On April 10, President Jiang came to visit Potsdam and the Charlottenhof Palace where the Potsdam Declaration was signed. At noon, President Jiang attended a welcoming banquet hosted by the Ministerpräsident of the state Brandenburg, Manfred Stolpe, after which he visited the Sanssouci. President Jiang also attended and delivered a speech at a banquet held by the Asia - Pacific Committee of the German Economy in Berlin. He emphasized that in the 21st century, China's advancement of its third phase of modernization and the promotion of its western region development strategy will create new opportunities for enhancing economic and technical cooperation with other countries, including Germany. He also welcomed the international business community to engage in various forms of economic and technical collaboration in China.

On April 11, President Jiang left Berlin and arrived in Dresden, capital of Saxony, to continue his state visit to Germany. the Minister-President of Saxony Kurt Biedenkopf greeted him at the airport. On April 12, President Jiang arrived at Hannover Airport, where he was greeted by Sigmar Gabriel, the Minister-President of Lower Saxony. On the same day, President Jiang visited the assembly plant of Volkswagen in Wolfsburg. In the evening, President Jiang met with Sigmar Gabriel, and visited the historic old town of Goslar, Lower Saxony.

== Libya ==
On April 13-14, Jiang Zemin paid a state visit to the Great Socialist People's Libyan Arab Jamahiriya and held talks with Libyan leader Gaddafi. This was the first visit to Libya by a Chinese paramount leader.

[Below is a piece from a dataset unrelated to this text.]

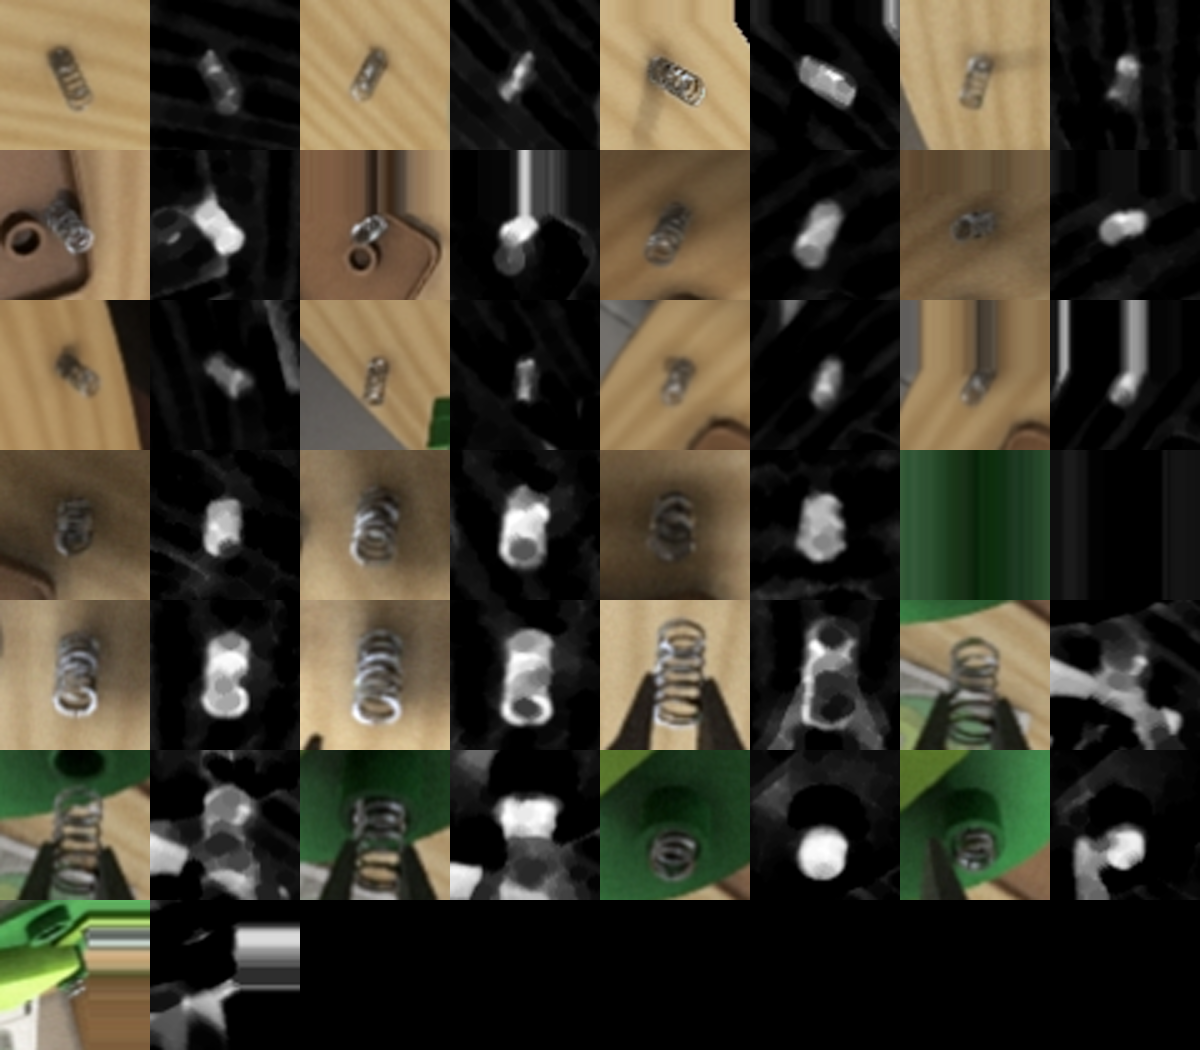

On the afternoon of April 13, President Jiang held talks with Libyan leader Gaddafi and exchanged views on bilateral relations and the international and regional situation. Following their discussions, the two leaders attended the signing ceremony for several key agreements, including a Memorandum of Understanding on investment cooperation between China and Libya, a cooperation agreement between the China National Petroleum Corporation (CNPC) and the Libyan National Petroleum Corporation (LNPC), and an agreement on the implementation of a railroad cooperation contract between the two nations. In the evening, President Jiang attended a welcome banquet hosted by Gaddafi at the Azizia camp.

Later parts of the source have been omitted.